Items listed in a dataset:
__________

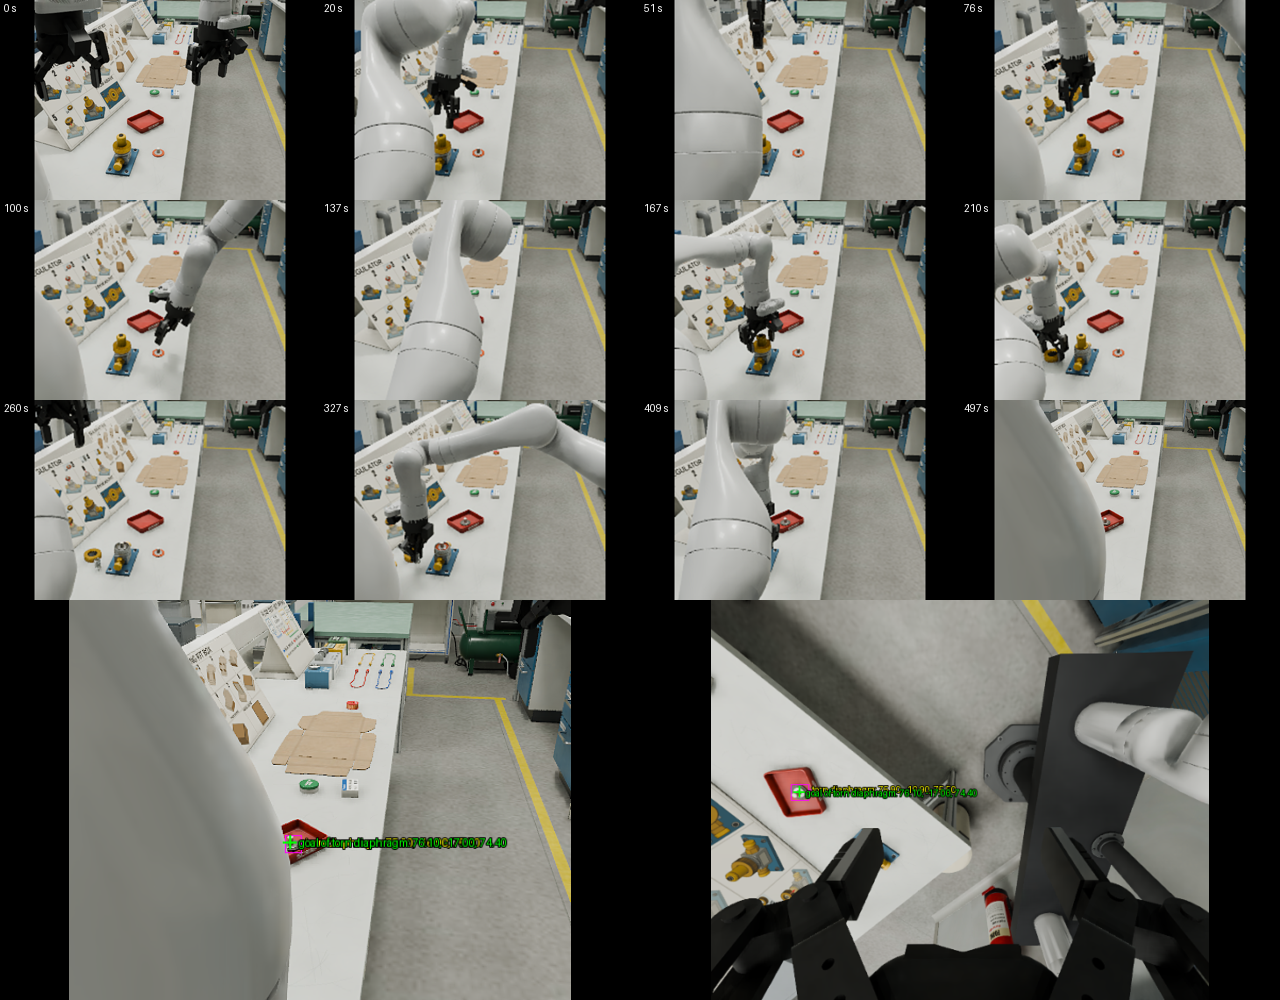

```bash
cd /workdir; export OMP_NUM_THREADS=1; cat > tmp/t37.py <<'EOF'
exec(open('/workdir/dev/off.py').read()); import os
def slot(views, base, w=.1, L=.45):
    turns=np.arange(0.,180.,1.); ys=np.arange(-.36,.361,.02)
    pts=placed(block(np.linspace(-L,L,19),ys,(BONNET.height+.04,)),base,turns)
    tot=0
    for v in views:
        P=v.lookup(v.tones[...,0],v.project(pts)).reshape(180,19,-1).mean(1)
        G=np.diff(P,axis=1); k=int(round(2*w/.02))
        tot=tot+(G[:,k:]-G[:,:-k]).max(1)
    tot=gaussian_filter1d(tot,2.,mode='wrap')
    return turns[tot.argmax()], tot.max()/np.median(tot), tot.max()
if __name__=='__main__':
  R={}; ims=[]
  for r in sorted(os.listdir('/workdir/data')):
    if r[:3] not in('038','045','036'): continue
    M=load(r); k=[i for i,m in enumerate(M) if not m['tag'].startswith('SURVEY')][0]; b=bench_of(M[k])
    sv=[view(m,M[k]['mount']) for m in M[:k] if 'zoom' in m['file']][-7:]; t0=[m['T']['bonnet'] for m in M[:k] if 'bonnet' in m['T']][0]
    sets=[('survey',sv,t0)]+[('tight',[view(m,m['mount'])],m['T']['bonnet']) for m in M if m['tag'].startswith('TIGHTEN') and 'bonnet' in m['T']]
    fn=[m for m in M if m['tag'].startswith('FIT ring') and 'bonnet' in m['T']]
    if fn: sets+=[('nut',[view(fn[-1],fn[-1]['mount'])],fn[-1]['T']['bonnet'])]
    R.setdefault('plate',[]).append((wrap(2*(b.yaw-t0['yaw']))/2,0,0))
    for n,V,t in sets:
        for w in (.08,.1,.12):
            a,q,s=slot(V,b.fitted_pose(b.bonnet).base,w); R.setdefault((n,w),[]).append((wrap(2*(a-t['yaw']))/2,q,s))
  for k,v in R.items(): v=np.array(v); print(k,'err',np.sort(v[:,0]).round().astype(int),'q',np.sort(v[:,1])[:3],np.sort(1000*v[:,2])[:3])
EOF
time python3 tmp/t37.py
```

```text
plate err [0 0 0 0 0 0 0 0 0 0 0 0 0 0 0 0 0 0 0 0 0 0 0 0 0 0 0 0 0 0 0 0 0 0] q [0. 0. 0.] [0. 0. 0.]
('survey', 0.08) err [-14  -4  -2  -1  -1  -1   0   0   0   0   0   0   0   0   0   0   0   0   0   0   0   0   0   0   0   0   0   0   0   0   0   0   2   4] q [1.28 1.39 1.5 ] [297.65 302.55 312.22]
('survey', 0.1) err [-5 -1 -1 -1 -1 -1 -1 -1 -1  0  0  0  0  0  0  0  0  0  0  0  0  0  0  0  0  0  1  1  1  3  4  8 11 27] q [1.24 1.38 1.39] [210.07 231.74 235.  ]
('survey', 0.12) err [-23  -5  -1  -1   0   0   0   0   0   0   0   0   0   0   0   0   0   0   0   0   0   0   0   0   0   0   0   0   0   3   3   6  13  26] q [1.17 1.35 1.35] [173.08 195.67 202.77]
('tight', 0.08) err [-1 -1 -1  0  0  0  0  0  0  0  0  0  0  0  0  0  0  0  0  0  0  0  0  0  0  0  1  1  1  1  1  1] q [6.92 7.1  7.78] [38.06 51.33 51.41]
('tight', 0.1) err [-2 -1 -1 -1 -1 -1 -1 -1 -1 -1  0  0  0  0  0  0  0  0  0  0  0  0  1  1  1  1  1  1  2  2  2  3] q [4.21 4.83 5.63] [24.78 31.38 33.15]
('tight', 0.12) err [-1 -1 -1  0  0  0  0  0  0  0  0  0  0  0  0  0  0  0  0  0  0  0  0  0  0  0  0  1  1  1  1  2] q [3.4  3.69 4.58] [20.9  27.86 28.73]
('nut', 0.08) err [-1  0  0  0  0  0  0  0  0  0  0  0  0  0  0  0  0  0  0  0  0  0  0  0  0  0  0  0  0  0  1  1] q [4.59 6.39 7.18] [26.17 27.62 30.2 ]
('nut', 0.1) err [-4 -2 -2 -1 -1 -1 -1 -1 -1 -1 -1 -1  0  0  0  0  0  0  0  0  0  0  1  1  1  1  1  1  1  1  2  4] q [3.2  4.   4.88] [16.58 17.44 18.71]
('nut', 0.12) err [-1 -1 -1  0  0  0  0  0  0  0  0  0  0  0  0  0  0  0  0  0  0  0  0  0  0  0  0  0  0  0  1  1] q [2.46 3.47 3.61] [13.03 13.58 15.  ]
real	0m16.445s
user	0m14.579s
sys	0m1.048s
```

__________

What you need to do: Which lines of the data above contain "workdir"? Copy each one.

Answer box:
cd /workdir; export OMP_NUM_THREADS=1; cat > tmp/t37.py <<'EOF'
exec(open('/workdir/dev/off.py').read()); import os
  for r in sorted(os.listdir('/workdir/data')):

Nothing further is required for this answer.